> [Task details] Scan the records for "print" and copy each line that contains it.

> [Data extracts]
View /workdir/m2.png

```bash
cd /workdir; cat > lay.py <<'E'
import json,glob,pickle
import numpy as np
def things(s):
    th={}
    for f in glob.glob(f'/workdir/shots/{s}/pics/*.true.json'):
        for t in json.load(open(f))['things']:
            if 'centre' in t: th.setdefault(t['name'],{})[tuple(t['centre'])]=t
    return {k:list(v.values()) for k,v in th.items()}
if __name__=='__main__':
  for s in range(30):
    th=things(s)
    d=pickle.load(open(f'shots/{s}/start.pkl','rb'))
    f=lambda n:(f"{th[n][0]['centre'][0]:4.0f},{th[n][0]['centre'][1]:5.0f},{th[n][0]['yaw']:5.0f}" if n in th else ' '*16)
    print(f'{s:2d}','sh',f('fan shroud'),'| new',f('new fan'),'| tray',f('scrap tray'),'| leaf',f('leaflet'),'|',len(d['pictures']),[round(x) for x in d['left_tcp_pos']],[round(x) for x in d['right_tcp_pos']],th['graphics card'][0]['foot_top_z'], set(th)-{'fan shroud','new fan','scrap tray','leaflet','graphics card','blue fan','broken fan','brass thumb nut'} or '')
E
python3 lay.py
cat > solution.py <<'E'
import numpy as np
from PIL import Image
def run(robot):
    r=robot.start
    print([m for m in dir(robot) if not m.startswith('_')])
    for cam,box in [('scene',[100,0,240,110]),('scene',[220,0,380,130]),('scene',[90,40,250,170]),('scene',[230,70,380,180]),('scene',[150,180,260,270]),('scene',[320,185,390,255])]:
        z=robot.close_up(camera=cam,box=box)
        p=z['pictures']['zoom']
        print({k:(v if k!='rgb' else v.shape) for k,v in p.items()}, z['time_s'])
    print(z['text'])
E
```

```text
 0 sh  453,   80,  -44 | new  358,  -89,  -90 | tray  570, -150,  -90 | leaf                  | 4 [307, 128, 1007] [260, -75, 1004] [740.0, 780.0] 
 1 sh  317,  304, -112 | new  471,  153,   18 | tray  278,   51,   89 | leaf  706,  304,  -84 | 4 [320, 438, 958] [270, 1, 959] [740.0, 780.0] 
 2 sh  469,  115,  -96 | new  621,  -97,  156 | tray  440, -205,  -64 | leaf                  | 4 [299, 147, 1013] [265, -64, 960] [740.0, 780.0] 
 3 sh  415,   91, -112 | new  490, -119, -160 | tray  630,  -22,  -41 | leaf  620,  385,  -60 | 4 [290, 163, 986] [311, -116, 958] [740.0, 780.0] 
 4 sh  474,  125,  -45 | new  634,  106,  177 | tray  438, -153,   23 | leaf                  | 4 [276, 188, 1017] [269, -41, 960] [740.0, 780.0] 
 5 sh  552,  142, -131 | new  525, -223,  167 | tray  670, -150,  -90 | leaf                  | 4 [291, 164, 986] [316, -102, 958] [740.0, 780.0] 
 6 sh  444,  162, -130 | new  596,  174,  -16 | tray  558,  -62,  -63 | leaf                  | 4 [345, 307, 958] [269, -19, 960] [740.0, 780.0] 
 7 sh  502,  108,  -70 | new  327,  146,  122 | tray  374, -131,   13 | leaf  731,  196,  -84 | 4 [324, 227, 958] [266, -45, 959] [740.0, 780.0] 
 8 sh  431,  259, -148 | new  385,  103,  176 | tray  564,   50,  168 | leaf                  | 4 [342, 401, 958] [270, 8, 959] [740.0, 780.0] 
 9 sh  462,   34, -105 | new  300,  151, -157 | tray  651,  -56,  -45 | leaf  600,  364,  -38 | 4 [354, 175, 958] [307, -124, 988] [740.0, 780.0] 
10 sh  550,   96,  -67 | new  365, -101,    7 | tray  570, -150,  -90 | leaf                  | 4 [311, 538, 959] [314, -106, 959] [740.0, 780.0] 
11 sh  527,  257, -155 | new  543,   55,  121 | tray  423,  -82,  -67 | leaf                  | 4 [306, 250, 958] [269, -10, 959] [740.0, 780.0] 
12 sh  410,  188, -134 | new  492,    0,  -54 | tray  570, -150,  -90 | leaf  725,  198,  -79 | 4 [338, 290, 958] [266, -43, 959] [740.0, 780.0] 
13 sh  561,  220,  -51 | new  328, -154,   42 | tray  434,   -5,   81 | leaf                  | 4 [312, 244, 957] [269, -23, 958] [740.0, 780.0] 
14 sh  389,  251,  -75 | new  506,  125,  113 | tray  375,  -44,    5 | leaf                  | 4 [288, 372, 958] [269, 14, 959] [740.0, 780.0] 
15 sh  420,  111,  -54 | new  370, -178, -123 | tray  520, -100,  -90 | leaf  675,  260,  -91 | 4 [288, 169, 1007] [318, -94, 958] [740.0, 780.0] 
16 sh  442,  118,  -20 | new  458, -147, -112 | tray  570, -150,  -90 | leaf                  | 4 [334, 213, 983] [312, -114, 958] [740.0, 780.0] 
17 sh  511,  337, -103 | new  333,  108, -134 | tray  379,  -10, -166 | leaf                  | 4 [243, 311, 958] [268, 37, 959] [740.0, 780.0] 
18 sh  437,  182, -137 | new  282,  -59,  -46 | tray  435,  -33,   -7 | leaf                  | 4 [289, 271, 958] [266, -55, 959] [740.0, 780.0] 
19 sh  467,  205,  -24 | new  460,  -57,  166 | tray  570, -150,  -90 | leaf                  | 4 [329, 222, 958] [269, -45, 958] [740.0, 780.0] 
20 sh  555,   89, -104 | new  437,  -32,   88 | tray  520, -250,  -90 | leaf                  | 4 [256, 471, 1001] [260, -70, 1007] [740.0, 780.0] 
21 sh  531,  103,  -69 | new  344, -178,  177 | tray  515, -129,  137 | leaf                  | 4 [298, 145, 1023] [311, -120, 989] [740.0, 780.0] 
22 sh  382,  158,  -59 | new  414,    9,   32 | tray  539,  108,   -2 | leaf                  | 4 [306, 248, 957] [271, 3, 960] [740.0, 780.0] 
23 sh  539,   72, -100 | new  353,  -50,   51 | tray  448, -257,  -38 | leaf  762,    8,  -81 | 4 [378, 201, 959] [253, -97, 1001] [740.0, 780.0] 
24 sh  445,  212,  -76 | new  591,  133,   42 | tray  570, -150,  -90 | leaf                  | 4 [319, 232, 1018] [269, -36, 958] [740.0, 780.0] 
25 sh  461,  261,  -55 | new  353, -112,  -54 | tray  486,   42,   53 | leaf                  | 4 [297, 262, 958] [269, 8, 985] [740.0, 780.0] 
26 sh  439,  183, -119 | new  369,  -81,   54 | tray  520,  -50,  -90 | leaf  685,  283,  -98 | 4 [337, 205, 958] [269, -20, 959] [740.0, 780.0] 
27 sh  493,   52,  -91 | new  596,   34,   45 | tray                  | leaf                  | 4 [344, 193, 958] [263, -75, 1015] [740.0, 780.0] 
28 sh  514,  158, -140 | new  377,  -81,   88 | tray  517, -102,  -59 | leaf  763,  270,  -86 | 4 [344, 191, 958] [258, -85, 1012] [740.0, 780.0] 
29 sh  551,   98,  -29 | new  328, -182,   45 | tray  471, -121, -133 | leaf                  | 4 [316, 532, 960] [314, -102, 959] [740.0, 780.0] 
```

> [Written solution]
    print(f'{s:2d}','sh',f('fan shroud'),'| new',f('new fan'),'| tray',f('scrap tray'),'| leaf',f('leaflet'),'|',len(d['pictures']),[round(x) for x in d['left_tcp_pos']],[round(x) for x in d['right_tcp_pos']],th['graphics card'][0]['foot_top_z'], set(th)-{'fan shroud','new fan','scrap tray','leaflet','graphics card','blue fan','broken fan','brass thumb nut'} or '')
    print([m for m in dir(robot) if not m.startswith('_')])
        print({k:(v if k!='rgb' else v.shape) for k,v in p.items()}, z['time_s'])
    print(z['text'])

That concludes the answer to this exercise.